Джон немного странно посмотрел на нее и сказал:

— Да, вы были не правы.

Леди Дервентвотер откашлялась и проговорила:

— Мистер Уэстон, предлагаю отложить наше дело до завтра. Я останусь в Гилфорде и вернусь, как только стемнеет. Сожалею, что не была знакома с вами раньше, миссис Уэстон. И знаете, что я еще вам скажу? Вы не должны опасаться других женщин. Вы сами просто красавица и, я думаю, очень любимы. До свидания.

И она ушла, немного развернувшись боком, чтобы пронести через дверь свою широкую юбку. Джон освещал ей путь, и Елизавета воспользовалась моментом, чтобы проскользнуть обратно к себе в комнату, лечь в постель и задуть свечи. Но ее муж был не из тех, кого испугаешь темнотой, поэтому, предварительно постучавшись, он открыл дверь и вошел в комнату со свечой в руке.

— Ну, теперь вы все знаете, — сказал он.

— Да. Почему же вы мне раньше ничего не говорили?

Он пожал плечами:

— Якобиты действуют в строжайшей тайне.

— Да, но я же ваша жена.

— Правда? — переспросил он. — Неужели правда?

— Вы же знаете, что это так.

— Однажды вы предали меня. А доверие — это цветок, который не так просто вырастить.

— Да? Но ведь и любовь тоже трудно сохранить, когда ее ежедневно топчут ногами.

— Что вы хотите сказать?

— То, что сказала. Если бы вы в то время проявляли ко мне хоть чуточку внимания, то ничего и не произошло бы.

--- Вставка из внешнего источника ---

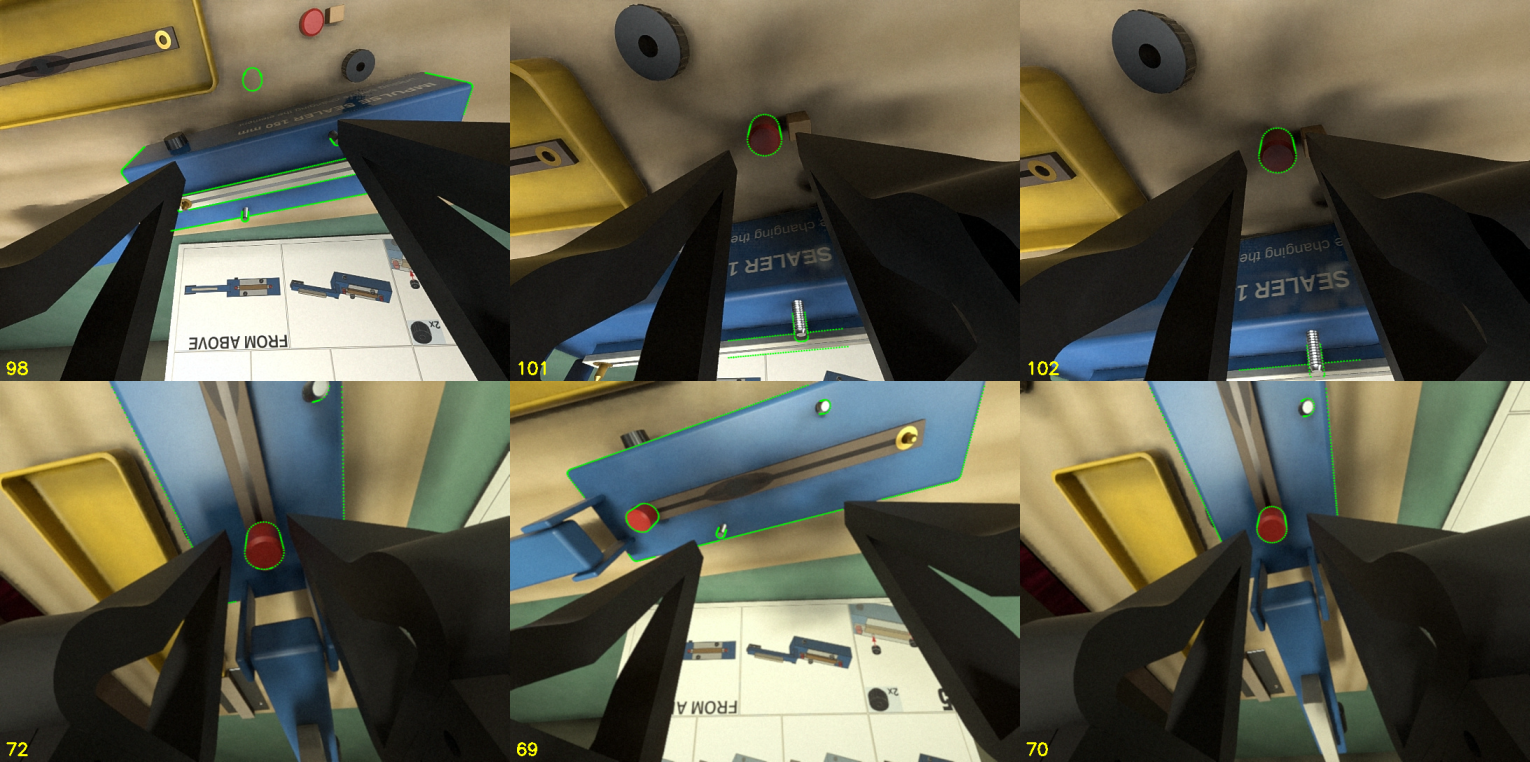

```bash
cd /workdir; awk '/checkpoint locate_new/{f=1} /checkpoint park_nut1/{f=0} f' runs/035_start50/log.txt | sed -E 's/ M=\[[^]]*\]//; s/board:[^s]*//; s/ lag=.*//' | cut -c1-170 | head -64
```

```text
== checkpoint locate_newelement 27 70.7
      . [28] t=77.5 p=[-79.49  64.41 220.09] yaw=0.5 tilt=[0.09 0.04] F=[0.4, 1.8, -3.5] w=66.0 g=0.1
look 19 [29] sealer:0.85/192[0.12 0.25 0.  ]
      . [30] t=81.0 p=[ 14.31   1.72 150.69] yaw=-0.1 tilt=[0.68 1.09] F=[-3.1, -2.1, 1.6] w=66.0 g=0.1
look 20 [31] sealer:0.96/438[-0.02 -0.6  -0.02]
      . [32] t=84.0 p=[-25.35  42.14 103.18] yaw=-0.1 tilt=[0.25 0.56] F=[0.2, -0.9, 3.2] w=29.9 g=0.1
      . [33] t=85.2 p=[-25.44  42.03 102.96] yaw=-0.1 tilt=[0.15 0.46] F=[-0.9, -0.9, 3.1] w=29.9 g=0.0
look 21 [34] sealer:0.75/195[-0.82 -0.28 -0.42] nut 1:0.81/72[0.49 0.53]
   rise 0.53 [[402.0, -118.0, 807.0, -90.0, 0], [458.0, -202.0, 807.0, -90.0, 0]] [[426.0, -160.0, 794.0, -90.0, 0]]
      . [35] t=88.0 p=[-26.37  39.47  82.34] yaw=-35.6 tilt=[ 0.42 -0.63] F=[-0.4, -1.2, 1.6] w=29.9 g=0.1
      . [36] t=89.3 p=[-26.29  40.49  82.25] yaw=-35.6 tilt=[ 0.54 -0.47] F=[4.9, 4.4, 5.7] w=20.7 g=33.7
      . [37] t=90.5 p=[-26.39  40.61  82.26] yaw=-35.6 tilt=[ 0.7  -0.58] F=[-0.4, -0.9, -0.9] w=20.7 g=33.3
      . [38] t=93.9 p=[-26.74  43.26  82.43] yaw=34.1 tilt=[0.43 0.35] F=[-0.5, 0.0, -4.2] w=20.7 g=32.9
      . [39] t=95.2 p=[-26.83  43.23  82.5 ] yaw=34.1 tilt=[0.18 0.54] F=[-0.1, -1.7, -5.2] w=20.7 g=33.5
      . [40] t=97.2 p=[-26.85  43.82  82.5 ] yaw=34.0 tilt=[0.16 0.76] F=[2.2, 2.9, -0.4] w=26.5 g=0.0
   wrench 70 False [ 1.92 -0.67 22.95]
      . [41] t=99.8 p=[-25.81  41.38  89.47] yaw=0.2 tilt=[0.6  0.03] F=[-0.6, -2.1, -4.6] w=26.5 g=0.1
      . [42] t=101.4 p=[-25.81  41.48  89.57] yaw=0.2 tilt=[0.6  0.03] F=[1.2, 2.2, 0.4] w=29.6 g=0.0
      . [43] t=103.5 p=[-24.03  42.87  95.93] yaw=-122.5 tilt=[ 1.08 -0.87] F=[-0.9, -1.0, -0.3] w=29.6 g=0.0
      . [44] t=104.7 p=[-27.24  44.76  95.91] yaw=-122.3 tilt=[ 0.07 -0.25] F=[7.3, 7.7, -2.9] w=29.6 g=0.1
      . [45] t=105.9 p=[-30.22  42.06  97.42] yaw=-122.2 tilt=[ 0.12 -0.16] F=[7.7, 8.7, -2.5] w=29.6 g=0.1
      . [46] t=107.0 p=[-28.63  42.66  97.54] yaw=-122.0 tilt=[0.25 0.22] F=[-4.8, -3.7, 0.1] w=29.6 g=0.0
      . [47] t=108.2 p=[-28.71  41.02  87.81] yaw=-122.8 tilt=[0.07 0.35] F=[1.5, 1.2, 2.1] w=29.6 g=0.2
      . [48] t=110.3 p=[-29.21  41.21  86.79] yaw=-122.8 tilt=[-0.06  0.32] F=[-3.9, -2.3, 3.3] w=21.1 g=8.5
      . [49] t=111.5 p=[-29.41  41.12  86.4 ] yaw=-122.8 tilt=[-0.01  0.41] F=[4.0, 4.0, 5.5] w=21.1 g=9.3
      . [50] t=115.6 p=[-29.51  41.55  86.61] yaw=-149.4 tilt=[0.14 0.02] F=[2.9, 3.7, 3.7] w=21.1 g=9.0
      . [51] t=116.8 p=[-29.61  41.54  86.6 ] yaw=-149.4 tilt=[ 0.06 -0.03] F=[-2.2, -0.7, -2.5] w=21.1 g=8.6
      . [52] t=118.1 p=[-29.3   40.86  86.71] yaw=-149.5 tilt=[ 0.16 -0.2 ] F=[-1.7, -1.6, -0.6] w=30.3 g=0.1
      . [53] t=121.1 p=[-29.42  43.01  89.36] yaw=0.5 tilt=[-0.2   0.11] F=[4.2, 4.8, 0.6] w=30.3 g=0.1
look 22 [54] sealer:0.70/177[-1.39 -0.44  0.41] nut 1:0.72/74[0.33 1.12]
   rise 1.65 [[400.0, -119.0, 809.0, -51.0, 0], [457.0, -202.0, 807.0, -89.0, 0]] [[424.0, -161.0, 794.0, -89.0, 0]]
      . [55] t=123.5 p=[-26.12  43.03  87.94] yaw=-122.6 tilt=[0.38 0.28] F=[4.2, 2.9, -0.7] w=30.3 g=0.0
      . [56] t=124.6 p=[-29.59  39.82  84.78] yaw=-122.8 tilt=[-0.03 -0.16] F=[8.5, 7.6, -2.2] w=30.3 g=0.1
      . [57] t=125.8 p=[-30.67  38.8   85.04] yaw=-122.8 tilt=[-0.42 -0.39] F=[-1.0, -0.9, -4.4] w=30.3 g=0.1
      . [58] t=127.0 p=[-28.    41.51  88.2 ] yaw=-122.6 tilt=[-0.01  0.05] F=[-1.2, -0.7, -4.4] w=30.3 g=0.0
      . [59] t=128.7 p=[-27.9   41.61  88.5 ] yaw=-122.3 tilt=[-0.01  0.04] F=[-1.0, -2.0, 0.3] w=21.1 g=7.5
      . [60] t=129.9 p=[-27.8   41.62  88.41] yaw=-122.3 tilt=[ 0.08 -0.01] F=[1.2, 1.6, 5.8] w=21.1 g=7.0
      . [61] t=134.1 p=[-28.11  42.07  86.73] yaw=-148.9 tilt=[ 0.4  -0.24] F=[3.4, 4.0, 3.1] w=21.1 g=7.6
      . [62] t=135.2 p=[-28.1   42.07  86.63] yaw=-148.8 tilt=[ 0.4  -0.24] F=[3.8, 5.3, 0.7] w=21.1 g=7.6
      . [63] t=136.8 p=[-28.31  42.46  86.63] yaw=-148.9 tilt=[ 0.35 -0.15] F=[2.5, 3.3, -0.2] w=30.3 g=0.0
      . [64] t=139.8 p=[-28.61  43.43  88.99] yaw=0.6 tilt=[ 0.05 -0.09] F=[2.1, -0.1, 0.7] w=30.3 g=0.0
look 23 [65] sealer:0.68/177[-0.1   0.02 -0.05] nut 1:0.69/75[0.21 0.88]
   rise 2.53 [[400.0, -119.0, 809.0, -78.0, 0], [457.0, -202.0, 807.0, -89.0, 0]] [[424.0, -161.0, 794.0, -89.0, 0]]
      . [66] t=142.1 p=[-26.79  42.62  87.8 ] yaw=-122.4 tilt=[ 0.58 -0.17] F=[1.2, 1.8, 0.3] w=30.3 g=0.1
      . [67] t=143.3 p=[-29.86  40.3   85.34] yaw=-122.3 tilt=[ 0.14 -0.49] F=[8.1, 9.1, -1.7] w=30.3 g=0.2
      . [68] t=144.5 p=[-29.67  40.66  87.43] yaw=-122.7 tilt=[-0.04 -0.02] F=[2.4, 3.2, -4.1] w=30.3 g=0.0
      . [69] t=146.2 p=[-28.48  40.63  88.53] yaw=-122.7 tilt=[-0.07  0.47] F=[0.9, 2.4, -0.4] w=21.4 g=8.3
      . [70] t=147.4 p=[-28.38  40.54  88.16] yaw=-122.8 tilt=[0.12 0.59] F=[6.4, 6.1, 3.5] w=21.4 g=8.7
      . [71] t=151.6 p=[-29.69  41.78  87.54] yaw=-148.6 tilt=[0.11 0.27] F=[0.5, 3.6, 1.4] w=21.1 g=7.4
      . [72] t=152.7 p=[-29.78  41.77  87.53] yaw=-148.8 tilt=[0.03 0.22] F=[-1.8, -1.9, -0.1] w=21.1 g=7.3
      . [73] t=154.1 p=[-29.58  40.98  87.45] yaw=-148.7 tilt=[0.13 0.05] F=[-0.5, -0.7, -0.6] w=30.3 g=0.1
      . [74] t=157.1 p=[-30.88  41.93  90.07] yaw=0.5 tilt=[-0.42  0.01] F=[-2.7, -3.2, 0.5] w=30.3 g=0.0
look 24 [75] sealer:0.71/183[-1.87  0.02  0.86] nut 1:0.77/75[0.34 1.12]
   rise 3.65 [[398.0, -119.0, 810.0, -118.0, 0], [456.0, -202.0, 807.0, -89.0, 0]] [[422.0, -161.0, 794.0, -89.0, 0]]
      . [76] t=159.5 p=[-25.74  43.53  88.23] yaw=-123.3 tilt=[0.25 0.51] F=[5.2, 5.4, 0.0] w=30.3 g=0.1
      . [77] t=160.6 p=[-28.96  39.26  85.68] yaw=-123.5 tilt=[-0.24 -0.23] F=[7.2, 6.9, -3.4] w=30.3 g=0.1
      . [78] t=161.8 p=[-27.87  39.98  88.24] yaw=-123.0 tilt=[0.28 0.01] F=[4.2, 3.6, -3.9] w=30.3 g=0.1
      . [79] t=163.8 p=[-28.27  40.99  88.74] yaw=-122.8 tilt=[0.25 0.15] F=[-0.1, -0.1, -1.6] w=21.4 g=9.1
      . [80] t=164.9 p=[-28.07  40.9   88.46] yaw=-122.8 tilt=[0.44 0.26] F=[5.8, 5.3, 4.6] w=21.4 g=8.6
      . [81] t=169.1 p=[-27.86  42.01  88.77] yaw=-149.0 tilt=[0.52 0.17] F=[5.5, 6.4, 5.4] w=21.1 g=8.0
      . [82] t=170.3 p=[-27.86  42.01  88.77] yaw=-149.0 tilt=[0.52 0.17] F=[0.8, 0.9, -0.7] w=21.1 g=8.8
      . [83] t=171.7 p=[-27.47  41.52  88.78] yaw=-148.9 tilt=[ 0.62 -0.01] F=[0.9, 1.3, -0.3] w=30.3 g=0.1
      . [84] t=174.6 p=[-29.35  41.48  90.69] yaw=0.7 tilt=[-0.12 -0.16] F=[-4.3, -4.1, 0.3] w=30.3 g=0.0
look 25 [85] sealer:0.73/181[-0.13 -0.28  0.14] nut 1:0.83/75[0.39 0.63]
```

— Теперь это бессмысленно обсуждать. Что было, то было.

— Без сомнения. Но раз уже я нахожусь в этом доме в качестве хотя бы матери девочек или управляющей домашними делами, то сделайте милость, ставьте меня в известность. Я просто извелась за эти месяцы, думая, что вы, живя под одной крышей со мной, приваживаете проституток.

Джон как-то странно посмотрел на жену, и в его глазах загорелся скрытый огонь.

— А почему вас это волновало?

Елизавета села в кровати. Ночная рубашка едва прикрывала ей плечи.

— Если вам действительно интересно, я ревновала.

— Будь все проклято, Елизавета, вы думаете, мне было легко? Я не имел понятия, как вам угодить. Что я мог вам дать? Я не смел даже сказать вам о желании, о страсти, о вожделении — вы были слишком изысканны для этого. — Он перешел на страшный, почти безумный крик: — Господи! Я даже не знаю, люблю я вас или ненавижу. Но знаю точно, что овладею вами сейчас же, хотите вы этого или нет, или вы возненавидите меня на всю жизнь.